One of the most well known cases occurred at St Paul’s College, in Raheny, Dublin, where local residents opposed a development of 657 residential units on the site at St Anne’s Park.
Through a judicial review, they challenged ABP’s decision to grant planning permission in the High Court. The judge ruled in favour of the challenge and the board’s decision was struck down. ABP appealed this decision, but their appeal failed earlier this year.
In 2012, 17 decisions by An Bord Pleanála were subject to judicial review. This had risen to 41 in 2018. Two years later – in 2020 – there were over 2,600 planning decisions made by ABP and 83 judicial reviews taken.
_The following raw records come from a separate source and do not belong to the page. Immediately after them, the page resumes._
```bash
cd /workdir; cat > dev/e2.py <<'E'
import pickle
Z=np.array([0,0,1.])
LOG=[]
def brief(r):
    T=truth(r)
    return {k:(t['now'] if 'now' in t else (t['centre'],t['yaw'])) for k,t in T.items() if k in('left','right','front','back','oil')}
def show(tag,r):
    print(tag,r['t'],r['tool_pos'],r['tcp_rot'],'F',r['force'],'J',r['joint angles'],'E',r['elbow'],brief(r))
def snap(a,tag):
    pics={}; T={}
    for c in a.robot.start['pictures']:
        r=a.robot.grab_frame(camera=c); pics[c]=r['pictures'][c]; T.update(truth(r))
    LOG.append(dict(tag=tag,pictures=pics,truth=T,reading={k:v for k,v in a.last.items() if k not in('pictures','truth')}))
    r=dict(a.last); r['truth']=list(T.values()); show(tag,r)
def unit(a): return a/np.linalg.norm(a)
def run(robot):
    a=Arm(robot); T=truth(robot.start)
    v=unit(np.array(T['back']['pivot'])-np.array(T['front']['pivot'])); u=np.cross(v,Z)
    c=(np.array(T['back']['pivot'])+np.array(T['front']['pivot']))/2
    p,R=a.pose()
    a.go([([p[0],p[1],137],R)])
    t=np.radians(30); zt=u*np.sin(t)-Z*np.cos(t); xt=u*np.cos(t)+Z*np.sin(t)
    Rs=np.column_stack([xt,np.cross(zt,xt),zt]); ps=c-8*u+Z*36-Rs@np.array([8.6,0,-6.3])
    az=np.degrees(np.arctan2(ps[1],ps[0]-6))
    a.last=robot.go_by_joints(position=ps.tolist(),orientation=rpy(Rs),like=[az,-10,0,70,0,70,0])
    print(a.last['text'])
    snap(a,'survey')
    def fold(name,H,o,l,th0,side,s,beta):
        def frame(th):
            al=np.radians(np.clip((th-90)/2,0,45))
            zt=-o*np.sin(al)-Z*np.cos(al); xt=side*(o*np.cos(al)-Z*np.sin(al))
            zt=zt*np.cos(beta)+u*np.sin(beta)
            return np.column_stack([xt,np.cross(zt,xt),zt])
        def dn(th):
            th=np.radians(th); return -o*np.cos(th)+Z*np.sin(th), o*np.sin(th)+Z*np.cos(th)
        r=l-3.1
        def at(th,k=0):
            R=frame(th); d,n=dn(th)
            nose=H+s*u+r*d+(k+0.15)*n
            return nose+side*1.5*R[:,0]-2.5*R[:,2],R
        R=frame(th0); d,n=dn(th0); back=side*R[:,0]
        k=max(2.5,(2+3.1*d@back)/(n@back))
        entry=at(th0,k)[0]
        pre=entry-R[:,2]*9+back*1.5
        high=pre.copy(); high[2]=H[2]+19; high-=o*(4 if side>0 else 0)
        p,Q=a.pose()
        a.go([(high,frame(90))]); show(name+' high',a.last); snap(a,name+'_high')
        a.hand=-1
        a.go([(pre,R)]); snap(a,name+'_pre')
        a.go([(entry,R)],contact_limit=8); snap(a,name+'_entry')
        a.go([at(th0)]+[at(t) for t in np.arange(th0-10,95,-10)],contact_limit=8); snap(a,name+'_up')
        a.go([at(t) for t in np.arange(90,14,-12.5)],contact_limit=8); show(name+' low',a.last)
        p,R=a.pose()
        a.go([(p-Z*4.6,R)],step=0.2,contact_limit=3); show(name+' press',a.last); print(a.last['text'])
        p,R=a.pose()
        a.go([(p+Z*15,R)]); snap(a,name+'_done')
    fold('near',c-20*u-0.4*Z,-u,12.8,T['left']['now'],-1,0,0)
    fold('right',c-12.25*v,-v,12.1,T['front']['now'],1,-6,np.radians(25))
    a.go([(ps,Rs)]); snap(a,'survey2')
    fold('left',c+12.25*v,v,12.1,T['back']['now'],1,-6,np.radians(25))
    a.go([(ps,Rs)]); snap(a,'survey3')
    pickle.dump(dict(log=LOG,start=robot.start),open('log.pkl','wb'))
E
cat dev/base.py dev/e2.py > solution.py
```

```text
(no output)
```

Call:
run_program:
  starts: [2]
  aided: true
This increased to a new record of 95 judicial reviews last year, according to figures released recently to Ó Broin and reported by The Irish Examiner.
Though the frequent use of judicial reviews has been criticised by Government and construction industry representative groups as slowing down development, an analysis of completed cases shows that a significant majority are decided in favour of the challengers.
According to Fred Logue – a solicitor whose firm represents many of the parties taking judicial review cases – 91 challenges to SHDs have come before the High Court since 2018, with 44 having reached a conclusion.
These have a success rate of over 70%, he added, with 32 out of the 44 winning the challenge. A total of three cases failed, and nine were settled. A decision is still pending in 47 of the cases.
Logue said that many more cases are still coming down the line. “There’s about 50 cases pending, and about 90 SHD decisions that are yet to be made, which is about 20% of the entire number of SHDs since it started,” he said.
Attempts to make challenges harder
As the number of judicial reviews rose throughout 2018 and 2019, the then-Government sought to amend existing laws to make it more difficult for cases to be brought to the High Court.
The last Government published a bill that aimed to make it harder for NGOs and individuals to bring judicial review challenges. This was met with fierce condemnation, particularly from environmental NGOs and advocacy groups, who said that many of the proposed provisions would go against EU laws on the right to access justice.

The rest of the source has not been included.